As a student of Politics, I was taught that institutional inertia and negligence do not change on their own: change only occurs when people name problems publicly, when organisations build an information base that makes ignorance untenable, and when enough political pressure accumulates that makes doing nothing harder than acting.
These indisputable necessities are what spurred the creation of the Women’s Health Strategy, as well as the arrival of NICE’s PMDD guidance in 2024.

As Students, What Can We Do?
If any student or professional resonated with this experience, there are a few things worth knowing.
In the UK, the PMDD Project is a registered charity that is working to improve clinical recognition and policy support for this disorder; their website has accessible information and resources for navigating healthcare appointments.
The International Association of Premenstrual Disorders (IAPMD) is alternatively a global network of peer support and research advocacy and offers similar resources to help sufferers create symptom lists as evidence for GPs. For those suffering with other menstrual disorders, Endometriosis UK has far-reaching campaigns specifically on menstrual health policy and diagnosis delays.

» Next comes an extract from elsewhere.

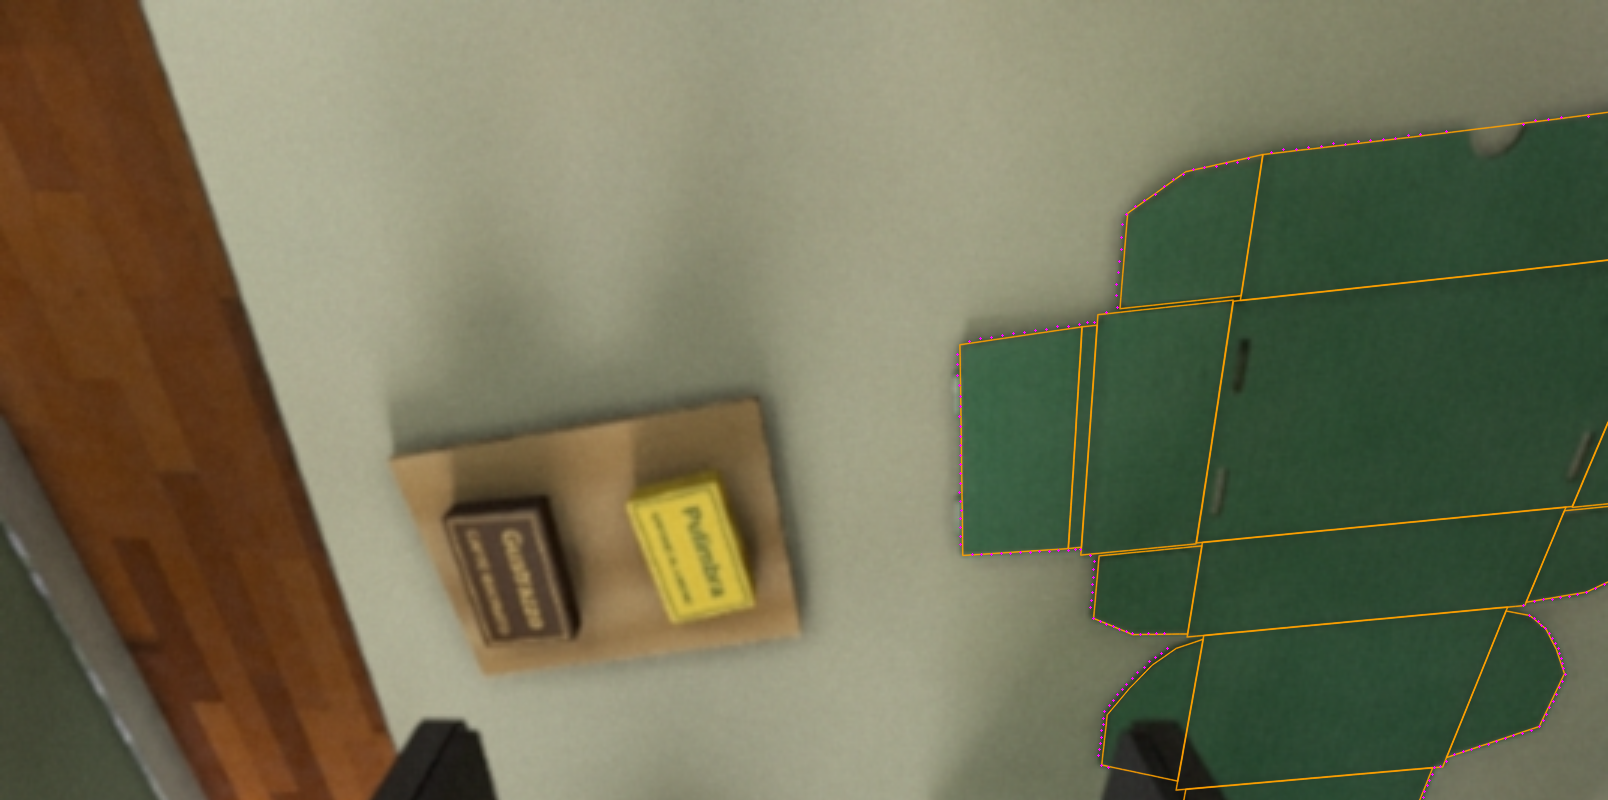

Advocating for your own healthcare rights in a setting that is often uneducated and unresponsive is exhausting, and it should never be your responsibility alone. Although, one of the most effective ways to be taken seriously, by default, is to systematically track your symptoms across cycles using a diary or app, and to bring that documentation to appointments for consideration.

This is how I received my diagnosis, and I was lucky enough to be believed over the course of my ten-minute phone interview, a moment that felt equal parts vindicating and infuriating after years of uncertainty and denial.

After barely scraping by with both my educational deadlines and personal goals every half of the month, for longer than I care to remember, I want to minimise the confusion and despair associated with not having a name for your health struggle: policy change often begins with the affected naming the problem. This is me naming it, shaming it, and owning an often ignored ‘female’ diagnosis, that now I am not ashamed to advocate for.